Nos désirs font désordre, 2ème volet de Desire'series par SINE QUA NON ART  – C'est Comme Ca qu'on Danse
Nos désirs font désordres, Cie SINE QUA NON ART (c) Xavier Léoty (source)

Par la suite, tout le monde quitte la scène et revient, tirant derrière soi (bras et mains toujours attachés) un grand vase rempli de branchages, de feuillages et de fleurs. Cette fois, les deux personnes en noir vont auprès de chacun-e. L’homme orne cette fois la jambe d’une nouvelle architecture de noeuds, tandis que la femme crée de splendides compositions florales en piquant sur le réseau de corde placé sur la tête des danseurs/euses tantôt une branche, tantôt une gigantesque feuille, tantôt des fleurs… Et chacun-e se remet à évoluer en une danse très lente, cette fois. L’ensemble se fige de temps à autres en un tableau éclatant de couleurs. Composition picturales de compositions corporelles et florales. Superbes.

La lumière se rallume dans la salle. La fin? Non, pas du tout. Les artistes ont leurs bras libérés mais les visages masqués et montent les escaliers, distribuant des pièces de la composition florale. Puis redescendent sur scène.

La musique devient plus vive, et retentit plus fort. Tout le monde se libère des noeuds. Une partie se dénude complètement, l’autre joue avec string ou slip. On s’arrose, l’eau envahit la scène. Et suscite des glissades dans tous les sens, parmi les restes de bouquets… Une joyeuse libération totale, qui fait vibrer la salle, jusqu’à la scène finale…

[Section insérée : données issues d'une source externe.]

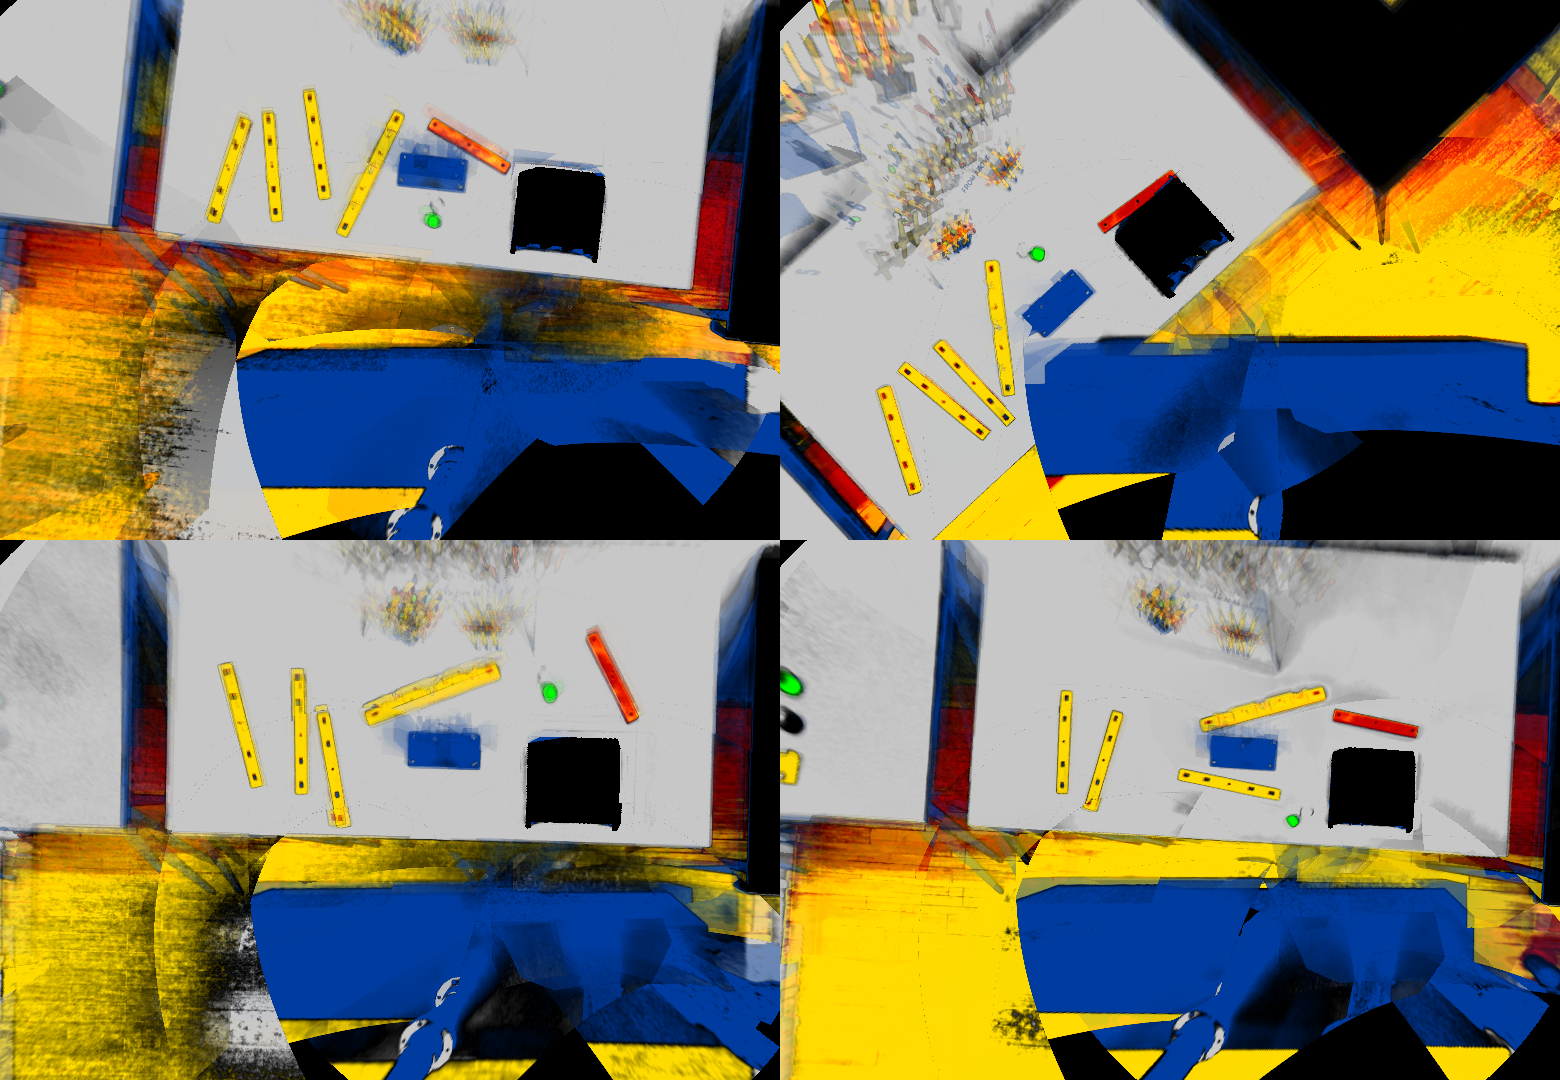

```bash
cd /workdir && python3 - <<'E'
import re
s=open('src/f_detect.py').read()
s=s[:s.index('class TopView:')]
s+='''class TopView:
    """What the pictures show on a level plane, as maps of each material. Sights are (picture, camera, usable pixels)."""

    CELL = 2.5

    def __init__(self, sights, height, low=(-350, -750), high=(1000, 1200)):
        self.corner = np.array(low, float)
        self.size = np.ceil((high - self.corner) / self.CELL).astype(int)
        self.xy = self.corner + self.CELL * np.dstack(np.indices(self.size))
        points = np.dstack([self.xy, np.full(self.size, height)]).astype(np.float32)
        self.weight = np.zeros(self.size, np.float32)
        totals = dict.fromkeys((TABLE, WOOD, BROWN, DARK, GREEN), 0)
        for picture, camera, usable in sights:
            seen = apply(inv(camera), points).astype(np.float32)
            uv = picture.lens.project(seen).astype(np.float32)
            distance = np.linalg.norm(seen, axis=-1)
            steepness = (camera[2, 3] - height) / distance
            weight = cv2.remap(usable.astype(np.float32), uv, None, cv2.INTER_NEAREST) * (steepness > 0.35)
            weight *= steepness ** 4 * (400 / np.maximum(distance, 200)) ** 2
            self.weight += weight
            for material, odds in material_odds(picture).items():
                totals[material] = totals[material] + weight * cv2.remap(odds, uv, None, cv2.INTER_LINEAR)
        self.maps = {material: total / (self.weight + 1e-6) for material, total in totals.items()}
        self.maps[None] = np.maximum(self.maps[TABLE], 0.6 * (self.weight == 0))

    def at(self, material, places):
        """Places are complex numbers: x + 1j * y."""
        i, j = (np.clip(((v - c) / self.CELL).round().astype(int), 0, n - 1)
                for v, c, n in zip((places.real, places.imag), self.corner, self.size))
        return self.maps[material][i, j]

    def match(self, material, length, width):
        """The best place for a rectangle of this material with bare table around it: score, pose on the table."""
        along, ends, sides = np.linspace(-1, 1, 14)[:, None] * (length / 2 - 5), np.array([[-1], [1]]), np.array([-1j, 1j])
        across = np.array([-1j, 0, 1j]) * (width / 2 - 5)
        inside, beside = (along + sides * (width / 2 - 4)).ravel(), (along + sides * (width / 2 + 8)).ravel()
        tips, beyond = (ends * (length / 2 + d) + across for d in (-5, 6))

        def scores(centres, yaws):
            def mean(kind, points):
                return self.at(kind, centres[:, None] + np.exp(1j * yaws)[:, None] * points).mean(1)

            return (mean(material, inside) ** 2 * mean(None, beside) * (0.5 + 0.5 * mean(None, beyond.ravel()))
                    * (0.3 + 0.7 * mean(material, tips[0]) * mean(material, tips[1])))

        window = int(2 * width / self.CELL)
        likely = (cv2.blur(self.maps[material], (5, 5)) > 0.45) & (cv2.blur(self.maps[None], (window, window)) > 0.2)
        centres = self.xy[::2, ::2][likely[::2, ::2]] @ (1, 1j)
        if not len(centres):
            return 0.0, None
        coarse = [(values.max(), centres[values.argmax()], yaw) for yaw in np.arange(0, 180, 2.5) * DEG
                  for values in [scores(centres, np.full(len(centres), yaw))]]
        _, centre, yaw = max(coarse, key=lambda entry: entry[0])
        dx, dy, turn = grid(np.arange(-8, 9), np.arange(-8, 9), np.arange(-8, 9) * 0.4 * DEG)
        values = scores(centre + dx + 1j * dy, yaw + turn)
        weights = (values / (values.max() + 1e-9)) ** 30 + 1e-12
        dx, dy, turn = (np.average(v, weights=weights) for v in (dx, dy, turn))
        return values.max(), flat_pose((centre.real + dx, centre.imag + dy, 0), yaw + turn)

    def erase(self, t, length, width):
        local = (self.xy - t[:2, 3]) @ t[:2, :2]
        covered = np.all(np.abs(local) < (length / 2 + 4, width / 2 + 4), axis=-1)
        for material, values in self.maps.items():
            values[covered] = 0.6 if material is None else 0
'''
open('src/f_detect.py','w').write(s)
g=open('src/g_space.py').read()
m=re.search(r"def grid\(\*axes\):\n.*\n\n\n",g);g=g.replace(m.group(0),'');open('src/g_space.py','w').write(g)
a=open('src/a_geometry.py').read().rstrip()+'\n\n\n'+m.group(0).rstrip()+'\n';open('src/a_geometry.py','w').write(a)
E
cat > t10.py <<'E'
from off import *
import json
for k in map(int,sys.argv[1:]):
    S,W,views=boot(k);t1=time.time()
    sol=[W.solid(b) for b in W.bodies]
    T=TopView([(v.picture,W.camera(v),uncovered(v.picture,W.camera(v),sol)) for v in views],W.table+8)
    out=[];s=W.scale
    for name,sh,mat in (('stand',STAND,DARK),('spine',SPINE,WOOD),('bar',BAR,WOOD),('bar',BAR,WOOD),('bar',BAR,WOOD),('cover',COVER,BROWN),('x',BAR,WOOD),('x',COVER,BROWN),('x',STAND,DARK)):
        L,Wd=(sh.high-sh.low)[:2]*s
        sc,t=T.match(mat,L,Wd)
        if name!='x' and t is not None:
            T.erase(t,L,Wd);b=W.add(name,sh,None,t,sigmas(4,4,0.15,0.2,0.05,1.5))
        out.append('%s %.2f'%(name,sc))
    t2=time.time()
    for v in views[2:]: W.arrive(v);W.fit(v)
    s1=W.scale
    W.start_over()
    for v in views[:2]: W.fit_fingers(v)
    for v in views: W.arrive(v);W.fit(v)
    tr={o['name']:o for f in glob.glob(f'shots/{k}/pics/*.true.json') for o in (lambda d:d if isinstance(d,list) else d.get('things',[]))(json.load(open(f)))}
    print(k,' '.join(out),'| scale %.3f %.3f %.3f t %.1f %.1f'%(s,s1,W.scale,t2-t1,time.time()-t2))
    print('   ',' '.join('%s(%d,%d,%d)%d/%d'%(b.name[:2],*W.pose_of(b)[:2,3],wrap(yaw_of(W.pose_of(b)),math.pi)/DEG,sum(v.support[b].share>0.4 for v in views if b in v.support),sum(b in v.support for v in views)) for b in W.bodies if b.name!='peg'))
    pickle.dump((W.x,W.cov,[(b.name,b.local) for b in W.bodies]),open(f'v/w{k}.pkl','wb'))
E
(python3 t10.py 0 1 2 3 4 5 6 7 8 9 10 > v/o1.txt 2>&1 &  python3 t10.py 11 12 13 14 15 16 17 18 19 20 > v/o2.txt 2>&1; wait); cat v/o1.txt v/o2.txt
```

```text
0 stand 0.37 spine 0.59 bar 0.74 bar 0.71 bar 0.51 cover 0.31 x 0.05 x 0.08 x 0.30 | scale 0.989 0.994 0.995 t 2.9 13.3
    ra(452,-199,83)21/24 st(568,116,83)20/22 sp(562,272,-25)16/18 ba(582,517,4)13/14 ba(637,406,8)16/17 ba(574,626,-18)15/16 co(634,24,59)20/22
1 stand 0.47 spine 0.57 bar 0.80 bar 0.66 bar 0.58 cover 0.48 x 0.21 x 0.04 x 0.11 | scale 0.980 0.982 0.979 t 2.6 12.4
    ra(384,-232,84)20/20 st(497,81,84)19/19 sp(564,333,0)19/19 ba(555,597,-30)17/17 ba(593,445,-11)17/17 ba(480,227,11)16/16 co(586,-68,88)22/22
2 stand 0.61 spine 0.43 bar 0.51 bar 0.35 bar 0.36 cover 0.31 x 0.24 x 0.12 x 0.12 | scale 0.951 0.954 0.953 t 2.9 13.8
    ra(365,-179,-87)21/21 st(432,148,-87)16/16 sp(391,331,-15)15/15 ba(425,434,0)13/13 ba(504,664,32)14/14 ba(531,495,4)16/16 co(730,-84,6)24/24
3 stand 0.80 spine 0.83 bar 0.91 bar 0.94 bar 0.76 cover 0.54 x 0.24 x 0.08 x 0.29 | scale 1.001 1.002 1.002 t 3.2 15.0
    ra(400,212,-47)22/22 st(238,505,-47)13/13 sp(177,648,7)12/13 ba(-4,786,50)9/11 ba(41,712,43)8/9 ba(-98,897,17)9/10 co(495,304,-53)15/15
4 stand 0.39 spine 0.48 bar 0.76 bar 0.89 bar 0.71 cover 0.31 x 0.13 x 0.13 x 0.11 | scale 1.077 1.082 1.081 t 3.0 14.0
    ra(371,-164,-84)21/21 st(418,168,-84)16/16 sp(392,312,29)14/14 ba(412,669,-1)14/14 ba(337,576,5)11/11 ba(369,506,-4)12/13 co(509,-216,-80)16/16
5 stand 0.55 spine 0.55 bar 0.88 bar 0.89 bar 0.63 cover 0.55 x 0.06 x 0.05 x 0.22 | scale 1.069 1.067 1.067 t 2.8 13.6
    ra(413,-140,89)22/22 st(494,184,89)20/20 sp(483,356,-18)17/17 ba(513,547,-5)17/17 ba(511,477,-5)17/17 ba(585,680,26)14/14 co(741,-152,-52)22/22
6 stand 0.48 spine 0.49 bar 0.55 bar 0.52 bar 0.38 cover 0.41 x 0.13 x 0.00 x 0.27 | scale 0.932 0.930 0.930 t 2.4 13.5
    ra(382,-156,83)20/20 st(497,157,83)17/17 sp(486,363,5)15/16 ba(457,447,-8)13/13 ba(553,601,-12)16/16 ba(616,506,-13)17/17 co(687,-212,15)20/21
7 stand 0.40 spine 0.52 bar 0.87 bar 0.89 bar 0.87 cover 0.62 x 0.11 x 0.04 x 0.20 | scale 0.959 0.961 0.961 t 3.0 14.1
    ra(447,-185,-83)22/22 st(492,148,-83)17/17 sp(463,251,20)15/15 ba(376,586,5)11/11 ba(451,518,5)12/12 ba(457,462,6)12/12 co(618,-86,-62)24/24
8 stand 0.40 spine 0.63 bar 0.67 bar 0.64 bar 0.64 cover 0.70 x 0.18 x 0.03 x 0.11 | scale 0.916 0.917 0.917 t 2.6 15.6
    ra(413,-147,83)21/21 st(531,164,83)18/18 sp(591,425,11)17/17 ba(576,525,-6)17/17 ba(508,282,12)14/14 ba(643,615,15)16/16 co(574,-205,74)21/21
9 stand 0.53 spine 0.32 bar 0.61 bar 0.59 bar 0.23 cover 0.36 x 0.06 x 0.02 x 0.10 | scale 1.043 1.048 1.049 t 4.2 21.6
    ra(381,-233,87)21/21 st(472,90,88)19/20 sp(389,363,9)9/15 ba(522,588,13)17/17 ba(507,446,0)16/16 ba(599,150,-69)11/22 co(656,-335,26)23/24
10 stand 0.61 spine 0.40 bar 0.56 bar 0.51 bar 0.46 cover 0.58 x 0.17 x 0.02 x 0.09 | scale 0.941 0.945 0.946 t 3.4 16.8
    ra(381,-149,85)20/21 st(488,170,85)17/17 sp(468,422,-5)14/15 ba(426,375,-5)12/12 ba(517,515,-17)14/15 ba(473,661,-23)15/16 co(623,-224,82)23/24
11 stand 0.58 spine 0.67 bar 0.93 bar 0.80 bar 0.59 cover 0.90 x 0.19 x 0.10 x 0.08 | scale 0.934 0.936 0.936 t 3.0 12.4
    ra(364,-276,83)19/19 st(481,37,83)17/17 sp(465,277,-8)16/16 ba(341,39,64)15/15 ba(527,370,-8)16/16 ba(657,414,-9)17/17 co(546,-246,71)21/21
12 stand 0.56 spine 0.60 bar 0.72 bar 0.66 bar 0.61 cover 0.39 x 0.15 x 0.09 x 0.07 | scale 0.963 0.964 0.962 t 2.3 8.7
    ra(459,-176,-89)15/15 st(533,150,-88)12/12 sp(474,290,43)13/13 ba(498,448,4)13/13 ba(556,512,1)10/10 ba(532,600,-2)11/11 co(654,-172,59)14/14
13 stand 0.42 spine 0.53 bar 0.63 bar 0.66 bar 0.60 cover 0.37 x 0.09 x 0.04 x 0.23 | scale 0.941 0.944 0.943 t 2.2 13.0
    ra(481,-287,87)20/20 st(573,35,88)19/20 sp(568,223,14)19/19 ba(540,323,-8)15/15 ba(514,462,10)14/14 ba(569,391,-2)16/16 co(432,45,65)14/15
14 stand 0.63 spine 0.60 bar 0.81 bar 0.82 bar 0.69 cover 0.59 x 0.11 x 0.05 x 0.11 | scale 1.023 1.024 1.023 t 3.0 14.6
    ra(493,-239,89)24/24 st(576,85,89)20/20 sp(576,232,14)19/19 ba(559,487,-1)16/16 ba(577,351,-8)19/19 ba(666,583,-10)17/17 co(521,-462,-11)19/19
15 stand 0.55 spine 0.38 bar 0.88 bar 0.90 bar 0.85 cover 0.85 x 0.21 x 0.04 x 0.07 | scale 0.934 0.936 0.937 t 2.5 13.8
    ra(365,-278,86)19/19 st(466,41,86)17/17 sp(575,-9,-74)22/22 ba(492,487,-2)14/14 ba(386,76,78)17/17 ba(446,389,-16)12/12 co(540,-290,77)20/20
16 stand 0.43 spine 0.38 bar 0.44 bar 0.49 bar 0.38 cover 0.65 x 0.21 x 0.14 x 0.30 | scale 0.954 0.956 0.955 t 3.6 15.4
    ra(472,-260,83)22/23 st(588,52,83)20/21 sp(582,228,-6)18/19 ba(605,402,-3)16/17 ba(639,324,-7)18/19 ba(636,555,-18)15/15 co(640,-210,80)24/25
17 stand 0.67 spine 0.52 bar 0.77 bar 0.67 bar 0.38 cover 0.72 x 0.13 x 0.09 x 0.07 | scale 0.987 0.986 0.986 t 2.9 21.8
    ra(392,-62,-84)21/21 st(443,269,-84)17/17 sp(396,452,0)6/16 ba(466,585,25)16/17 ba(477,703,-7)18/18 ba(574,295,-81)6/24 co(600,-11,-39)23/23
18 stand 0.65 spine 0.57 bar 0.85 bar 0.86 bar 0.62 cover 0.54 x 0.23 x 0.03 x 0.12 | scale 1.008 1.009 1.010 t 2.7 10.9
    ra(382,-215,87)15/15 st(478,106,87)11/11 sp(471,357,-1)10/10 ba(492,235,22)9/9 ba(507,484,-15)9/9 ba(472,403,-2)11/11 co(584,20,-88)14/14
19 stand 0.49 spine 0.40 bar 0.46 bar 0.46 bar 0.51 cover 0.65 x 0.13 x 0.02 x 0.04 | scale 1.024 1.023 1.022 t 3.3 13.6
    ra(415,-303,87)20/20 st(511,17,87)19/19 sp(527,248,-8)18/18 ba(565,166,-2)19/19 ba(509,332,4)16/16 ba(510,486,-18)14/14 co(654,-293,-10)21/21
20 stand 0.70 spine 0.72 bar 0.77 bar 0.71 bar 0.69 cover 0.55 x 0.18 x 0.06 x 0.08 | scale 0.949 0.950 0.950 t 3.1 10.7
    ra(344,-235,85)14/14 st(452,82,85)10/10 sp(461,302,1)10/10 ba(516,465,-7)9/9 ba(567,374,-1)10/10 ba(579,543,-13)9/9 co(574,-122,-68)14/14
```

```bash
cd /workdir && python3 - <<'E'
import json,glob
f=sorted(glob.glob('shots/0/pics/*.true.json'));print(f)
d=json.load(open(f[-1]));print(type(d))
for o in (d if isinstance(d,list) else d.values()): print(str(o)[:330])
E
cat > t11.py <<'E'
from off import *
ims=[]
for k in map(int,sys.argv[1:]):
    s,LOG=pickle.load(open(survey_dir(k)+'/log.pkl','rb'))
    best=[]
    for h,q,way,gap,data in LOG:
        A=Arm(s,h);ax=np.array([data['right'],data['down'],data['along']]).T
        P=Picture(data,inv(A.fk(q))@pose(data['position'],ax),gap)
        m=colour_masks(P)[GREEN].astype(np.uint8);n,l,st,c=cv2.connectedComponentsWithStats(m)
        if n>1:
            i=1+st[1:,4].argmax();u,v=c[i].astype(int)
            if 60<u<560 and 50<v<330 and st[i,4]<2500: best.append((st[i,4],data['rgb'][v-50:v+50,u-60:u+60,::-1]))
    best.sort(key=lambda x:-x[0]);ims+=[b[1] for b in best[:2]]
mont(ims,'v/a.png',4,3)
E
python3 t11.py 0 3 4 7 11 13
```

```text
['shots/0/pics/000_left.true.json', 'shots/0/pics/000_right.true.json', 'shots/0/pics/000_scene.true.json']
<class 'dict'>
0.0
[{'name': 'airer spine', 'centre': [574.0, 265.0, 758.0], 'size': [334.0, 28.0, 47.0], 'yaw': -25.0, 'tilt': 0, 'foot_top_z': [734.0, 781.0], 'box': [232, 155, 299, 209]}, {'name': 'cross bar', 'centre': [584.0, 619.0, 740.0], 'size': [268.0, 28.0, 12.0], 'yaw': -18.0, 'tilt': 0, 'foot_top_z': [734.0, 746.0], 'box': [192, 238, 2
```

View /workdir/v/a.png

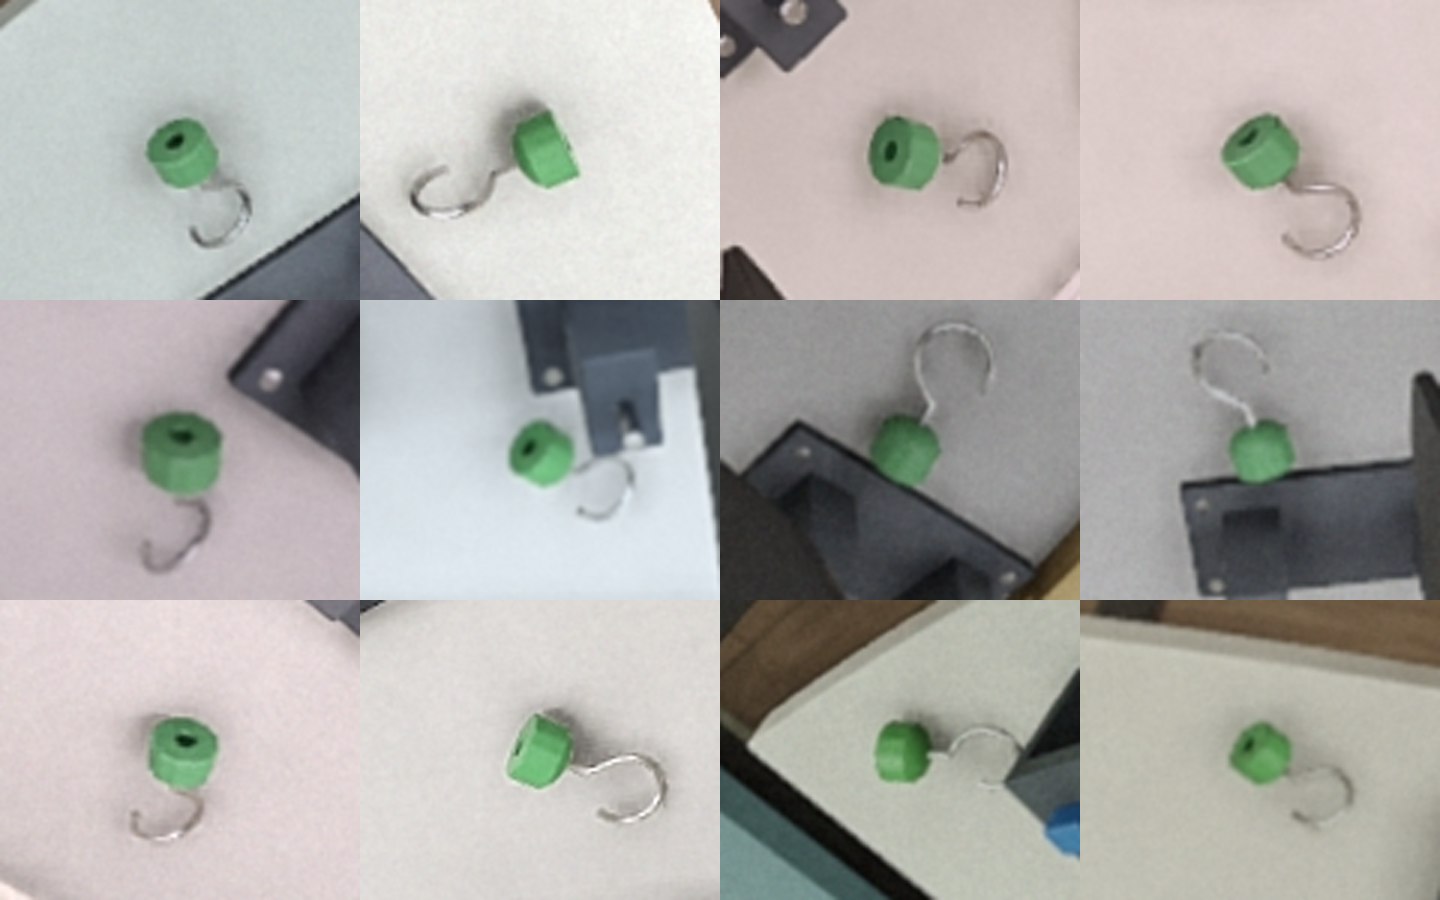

Les spectateurs/trices enthousiastes se lèvent, crient, sifflent, applaudissent. Un délire complet. Qui dure, dure… une « standing ovation » sans fin… et tout le monde repart avec le sourire…

Pour en connaître davantage et voir des extraits d’une autre représentation de Nos désirs font désordres, voyez ceci.

Tout autre est le second spectacle…

Il commence par un ballet de grandes marionnettes qui glissent magistralement sur la scène. Elles portent des robes longues très larges, amples mais raides, qui accroissent la sensation de « raideur mobile », si j’ose dire. Elles finissent pas disparaître, et arrivent des jeunes femmes vêtues de curieuses robes noires sur des chemisiers blancs. Curieuses, car des sortes de bretelles reliées par une large bande de tissu noir occultent les poitrines. Elles sont reliées par des cordes à une grande croix posée sur le sol. Des pleureuses du Christ? Je ne m’aventurerai pas à l’interprétation des divers actes du ballet, tant tout m’a semblé obscur – à tous les sens du terme.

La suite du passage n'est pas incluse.